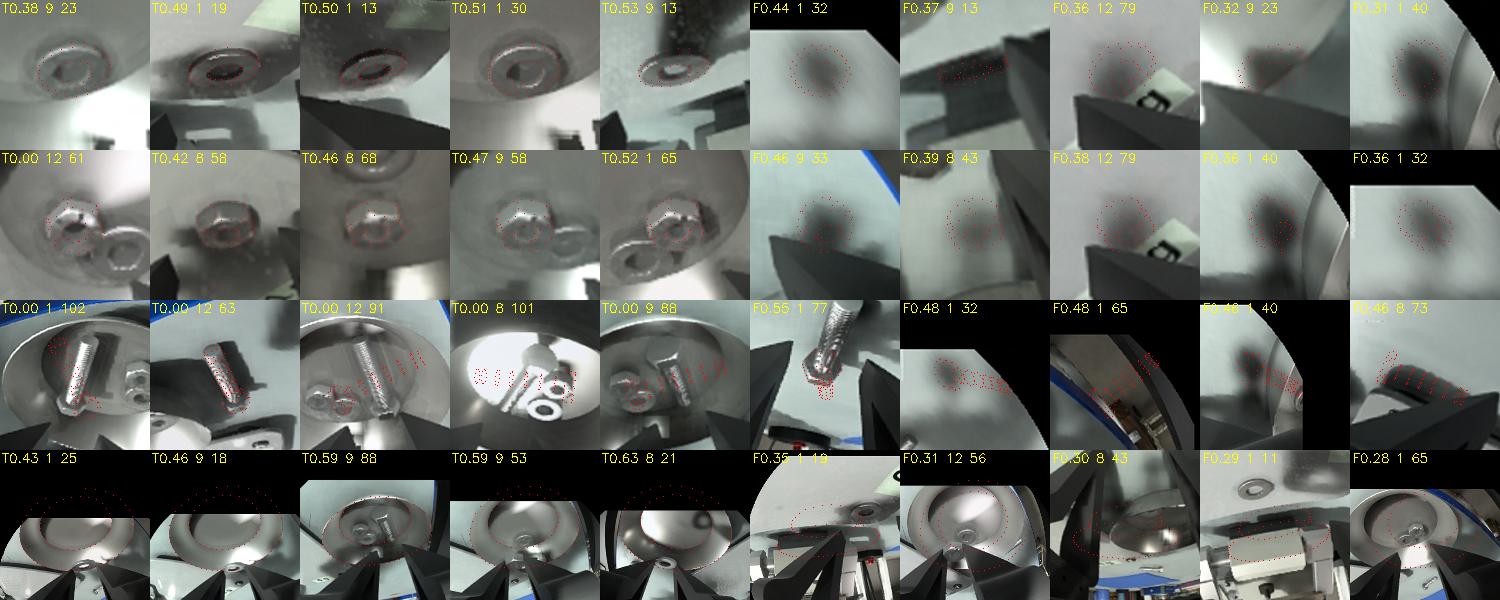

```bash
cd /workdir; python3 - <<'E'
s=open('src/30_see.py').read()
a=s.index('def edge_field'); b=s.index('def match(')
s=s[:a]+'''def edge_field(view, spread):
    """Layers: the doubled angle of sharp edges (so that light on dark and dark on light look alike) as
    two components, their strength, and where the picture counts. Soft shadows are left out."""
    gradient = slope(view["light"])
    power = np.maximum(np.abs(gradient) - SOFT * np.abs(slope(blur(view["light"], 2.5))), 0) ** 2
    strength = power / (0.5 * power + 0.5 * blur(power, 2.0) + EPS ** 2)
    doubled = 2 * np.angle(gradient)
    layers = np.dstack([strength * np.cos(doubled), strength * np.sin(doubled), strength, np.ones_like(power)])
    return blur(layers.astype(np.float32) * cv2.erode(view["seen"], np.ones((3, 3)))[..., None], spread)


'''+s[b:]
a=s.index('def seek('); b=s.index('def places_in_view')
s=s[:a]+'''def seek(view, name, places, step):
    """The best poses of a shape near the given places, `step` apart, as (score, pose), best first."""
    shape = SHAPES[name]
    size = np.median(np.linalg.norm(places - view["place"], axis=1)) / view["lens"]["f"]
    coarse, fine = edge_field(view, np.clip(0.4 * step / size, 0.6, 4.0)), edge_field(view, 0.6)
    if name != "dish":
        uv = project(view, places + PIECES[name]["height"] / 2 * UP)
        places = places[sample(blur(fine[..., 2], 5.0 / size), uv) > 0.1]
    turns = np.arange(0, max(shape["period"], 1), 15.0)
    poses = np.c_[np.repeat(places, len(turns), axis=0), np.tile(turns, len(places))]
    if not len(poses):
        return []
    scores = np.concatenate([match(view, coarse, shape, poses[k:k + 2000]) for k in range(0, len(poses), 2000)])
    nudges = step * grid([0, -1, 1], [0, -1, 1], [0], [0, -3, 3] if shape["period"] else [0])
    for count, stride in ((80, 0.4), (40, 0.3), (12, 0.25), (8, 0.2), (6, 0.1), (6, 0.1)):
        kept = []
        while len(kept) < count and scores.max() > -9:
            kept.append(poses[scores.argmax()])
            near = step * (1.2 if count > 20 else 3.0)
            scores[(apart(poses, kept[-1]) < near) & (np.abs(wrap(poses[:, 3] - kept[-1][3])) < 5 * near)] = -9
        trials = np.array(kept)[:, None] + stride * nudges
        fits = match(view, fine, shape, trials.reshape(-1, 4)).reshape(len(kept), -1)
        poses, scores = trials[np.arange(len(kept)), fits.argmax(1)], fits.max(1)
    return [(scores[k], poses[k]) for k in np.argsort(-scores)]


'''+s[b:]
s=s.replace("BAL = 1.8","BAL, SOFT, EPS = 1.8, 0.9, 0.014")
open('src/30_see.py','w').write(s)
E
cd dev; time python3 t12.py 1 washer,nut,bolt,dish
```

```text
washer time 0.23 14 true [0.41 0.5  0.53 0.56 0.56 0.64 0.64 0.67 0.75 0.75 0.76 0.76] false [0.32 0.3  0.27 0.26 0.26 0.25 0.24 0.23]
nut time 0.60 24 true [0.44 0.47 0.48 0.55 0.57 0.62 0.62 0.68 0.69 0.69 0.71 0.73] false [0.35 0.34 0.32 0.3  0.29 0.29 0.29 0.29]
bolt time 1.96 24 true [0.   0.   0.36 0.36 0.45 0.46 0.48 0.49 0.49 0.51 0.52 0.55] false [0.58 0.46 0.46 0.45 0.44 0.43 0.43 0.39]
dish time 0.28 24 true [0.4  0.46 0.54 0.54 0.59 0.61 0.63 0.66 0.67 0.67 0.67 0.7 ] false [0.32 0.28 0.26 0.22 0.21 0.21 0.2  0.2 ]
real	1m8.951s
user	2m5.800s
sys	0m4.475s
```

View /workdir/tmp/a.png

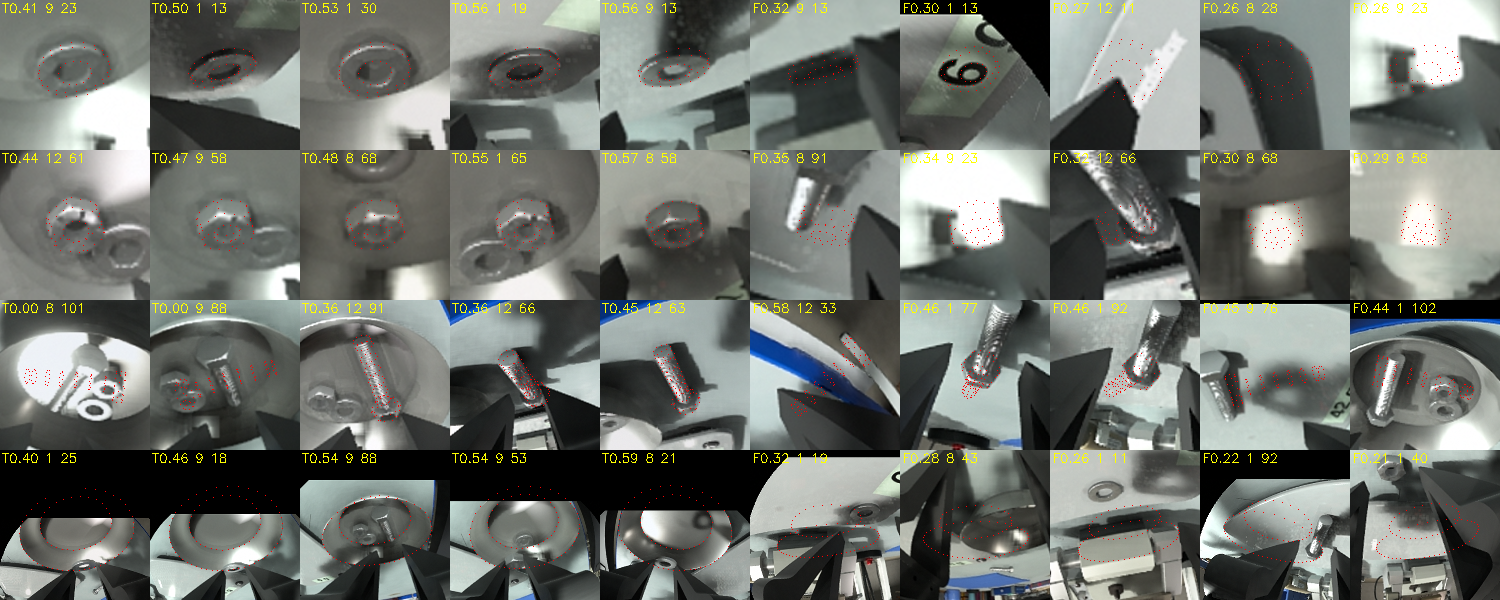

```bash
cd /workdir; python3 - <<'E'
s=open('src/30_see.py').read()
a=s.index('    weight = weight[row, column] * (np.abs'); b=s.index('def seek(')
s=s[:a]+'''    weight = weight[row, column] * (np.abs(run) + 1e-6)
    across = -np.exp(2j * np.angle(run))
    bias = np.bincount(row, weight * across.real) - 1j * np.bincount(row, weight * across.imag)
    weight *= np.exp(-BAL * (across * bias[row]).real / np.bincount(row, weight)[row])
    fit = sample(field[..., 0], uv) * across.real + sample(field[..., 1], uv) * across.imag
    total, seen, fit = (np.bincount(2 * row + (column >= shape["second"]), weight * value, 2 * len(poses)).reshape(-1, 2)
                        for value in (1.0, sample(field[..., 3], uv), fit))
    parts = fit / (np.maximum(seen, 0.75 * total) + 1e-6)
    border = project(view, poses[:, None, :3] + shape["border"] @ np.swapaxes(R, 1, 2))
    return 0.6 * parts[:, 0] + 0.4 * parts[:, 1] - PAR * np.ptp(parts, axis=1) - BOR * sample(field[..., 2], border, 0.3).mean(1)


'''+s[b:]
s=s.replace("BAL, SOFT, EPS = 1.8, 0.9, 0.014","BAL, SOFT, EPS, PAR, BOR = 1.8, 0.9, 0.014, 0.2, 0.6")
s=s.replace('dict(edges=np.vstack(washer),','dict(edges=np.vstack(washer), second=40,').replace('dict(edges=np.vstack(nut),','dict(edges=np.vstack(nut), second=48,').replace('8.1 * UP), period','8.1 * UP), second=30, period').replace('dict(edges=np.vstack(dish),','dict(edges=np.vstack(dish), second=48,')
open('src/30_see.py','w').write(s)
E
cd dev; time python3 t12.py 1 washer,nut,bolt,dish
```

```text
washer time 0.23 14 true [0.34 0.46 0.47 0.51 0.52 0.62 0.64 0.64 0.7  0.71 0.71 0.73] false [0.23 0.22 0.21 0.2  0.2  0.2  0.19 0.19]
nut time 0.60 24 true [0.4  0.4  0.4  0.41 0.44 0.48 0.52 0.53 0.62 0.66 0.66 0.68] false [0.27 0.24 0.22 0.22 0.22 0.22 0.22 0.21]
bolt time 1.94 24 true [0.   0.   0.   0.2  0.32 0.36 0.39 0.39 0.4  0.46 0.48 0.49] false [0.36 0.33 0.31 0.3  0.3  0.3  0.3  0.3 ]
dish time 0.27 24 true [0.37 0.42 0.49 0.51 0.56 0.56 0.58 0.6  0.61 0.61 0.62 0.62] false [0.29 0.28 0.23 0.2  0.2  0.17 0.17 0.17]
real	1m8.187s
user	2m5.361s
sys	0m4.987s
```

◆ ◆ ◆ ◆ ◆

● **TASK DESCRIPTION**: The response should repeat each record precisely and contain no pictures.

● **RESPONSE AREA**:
```bash
cd /workdir; python3 - <<'E'
s=open('src/30_see.py').read()
a=s.index('def edge_field'); b=s.index('def match(')
s=s[:a]+'''def edge_field(view, spread):
    """Layers: the doubled angle of sharp edges (so that light on dark and dark on light look alike) as
    two components, their strength, and where the picture counts. Soft shadows are left out."""
    gradient = slope(view["light"])
    power = np.maximum(np.abs(gradient) - SOFT * np.abs(slope(blur(view["light"], 2.5))), 0) ** 2
    strength = power / (0.5 * power + 0.5 * blur(power, 2.0) + EPS ** 2)
    doubled = 2 * np.angle(gradient)
    layers = np.dstack([strength * np.cos(doubled), strength * np.sin(doubled), strength, np.ones_like(power)])
    return blur(layers.astype(np.float32) * cv2.erode(view["seen"], np.ones((3, 3)))[..., None], spread)


'''+s[b:]
a=s.index('def seek('); b=s.index('def places_in_view')
s=s[:a]+'''def seek(view, name, places, step):
    """The best poses of a shape near the given places, `step` apart, as (score, pose), best first."""
    shape = SHAPES[name]
    size = np.median(np.linalg.norm(places - view["place"], axis=1)) / view["lens"]["f"]
    coarse, fine = edge_field(view, np.clip(0.4 * step / size, 0.6, 4.0)), edge_field(view, 0.6)
    if name != "dish":
        uv = project(view, places + PIECES[name]["height"] / 2 * UP)
        places = places[sample(blur(fine[..., 2], 5.0 / size), uv) > 0.1]
    turns = np.arange(0, max(shape["period"], 1), 15.0)
    poses = np.c_[np.repeat(places, len(turns), axis=0), np.tile(turns, len(places))]
    if not len(poses):
        return []
    scores = np.concatenate([match(view, coarse, shape, poses[k:k + 2000]) for k in range(0, len(poses), 2000)])
    nudges = step * grid([0, -1, 1], [0, -1, 1], [0], [0, -3, 3] if shape["period"] else [0])
    for count, stride in ((80, 0.4), (40, 0.3), (12, 0.25), (8, 0.2), (6, 0.1), (6, 0.1)):
        kept = []
        while len(kept) < count and scores.max() > -9:
            kept.append(poses[scores.argmax()])
            near = step * (1.2 if count > 20 else 3.0)
            scores[(apart(poses, kept[-1]) < near) & (np.abs(wrap(poses[:, 3] - kept[-1][3])) < 5 * near)] = -9
        trials = np.array(kept)[:, None] + stride * nudges
        fits = match(view, fine, shape, trials.reshape(-1, 4)).reshape(len(kept), -1)
        poses, scores = trials[np.arange(len(kept)), fits.argmax(1)], fits.max(1)
    return [(scores[k], poses[k]) for k in np.argsort(-scores)]


'''+s[b:]
s=s.replace("BAL = 1.8","BAL, SOFT, EPS = 1.8, 0.9, 0.014")
open('src/30_see.py','w').write(s)
E
cd dev; time python3 t12.py 1 washer,nut,bolt,dish
```

```text
washer time 0.23 14 true [0.41 0.5  0.53 0.56 0.56 0.64 0.64 0.67 0.75 0.75 0.76 0.76] false [0.32 0.3  0.27 0.26 0.26 0.25 0.24 0.23]
nut time 0.60 24 true [0.44 0.47 0.48 0.55 0.57 0.62 0.62 0.68 0.69 0.69 0.71 0.73] false [0.35 0.34 0.32 0.3  0.29 0.29 0.29 0.29]
bolt time 1.96 24 true [0.   0.   0.36 0.36 0.45 0.46 0.48 0.49 0.49 0.51 0.52 0.55] false [0.58 0.46 0.46 0.45 0.44 0.43 0.43 0.39]
dish time 0.28 24 true [0.4  0.46 0.54 0.54 0.59 0.61 0.63 0.66 0.67 0.67 0.67 0.7 ] false [0.32 0.28 0.26 0.22 0.21 0.21 0.2  0.2 ]
real	1m8.951s
user	2m5.800s
sys	0m4.475s
```

View /workdir/tmp/a.png


```bash
cd /workdir; python3 - <<'E'
s=open('src/30_see.py').read()
a=s.index('    weight = weight[row, column] * (np.abs'); b=s.index('def seek(')
s=s[:a]+'''    weight = weight[row, column] * (np.abs(run) + 1e-6)
    across = -np.exp(2j * np.angle(run))
    bias = np.bincount(row, weight * across.real) - 1j * np.bincount(row, weight * across.imag)
    weight *= np.exp(-BAL * (across * bias[row]).real / np.bincount(row, weight)[row])
    fit = sample(field[..., 0], uv) * across.real + sample(field[..., 1], uv) * across.imag
    total, seen, fit = (np.bincount(2 * row + (column >= shape["second"]), weight * value, 2 * len(poses)).reshape(-1, 2)
                        for value in (1.0, sample(field[..., 3], uv), fit))
    parts = fit / (np.maximum(seen, 0.75 * total) + 1e-6)
    border = project(view, poses[:, None, :3] + shape["border"] @ np.swapaxes(R, 1, 2))
    return 0.6 * parts[:, 0] + 0.4 * parts[:, 1] - PAR * np.ptp(parts, axis=1) - BOR * sample(field[..., 2], border, 0.3).mean(1)


'''+s[b:]
s=s.replace("BAL, SOFT, EPS = 1.8, 0.9, 0.014","BAL, SOFT, EPS, PAR, BOR = 1.8, 0.9, 0.014, 0.2, 0.6")
s=s.replace('dict(edges=np.vstack(washer),','dict(edges=np.vstack(washer), second=40,').replace('dict(edges=np.vstack(nut),','dict(edges=np.vstack(nut), second=48,').replace('8.1 * UP), period','8.1 * UP), second=30, period').replace('dict(edges=np.vstack(dish),','dict(edges=np.vstack(dish), second=48,')
open('src/30_see.py','w').write(s)
E
cd dev; time python3 t12.py 1 washer,nut,bolt,dish
```

```text
washer time 0.23 14 true [0.34 0.46 0.47 0.51 0.52 0.62 0.64 0.64 0.7  0.71 0.71 0.73] false [0.23 0.22 0.21 0.2  0.2  0.2  0.19 0.19]
nut time 0.60 24 true [0.4  0.4  0.4  0.41 0.44 0.48 0.52 0.53 0.62 0.66 0.66 0.68] false [0.27 0.24 0.22 0.22 0.22 0.22 0.22 0.21]
bolt time 1.94 24 true [0.   0.   0.   0.2  0.32 0.36 0.39 0.39 0.4  0.46 0.48 0.49] false [0.36 0.33 0.31 0.3  0.3  0.3  0.3  0.3 ]
dish time 0.27 24 true [0.37 0.42 0.49 0.51 0.56 0.56 0.58 0.6  0.61 0.61 0.62 0.62] false [0.29 0.28 0.23 0.2  0.2  0.17 0.17 0.17]
real	1m8.187s
user	2m5.361s
sys	0m4.987s
```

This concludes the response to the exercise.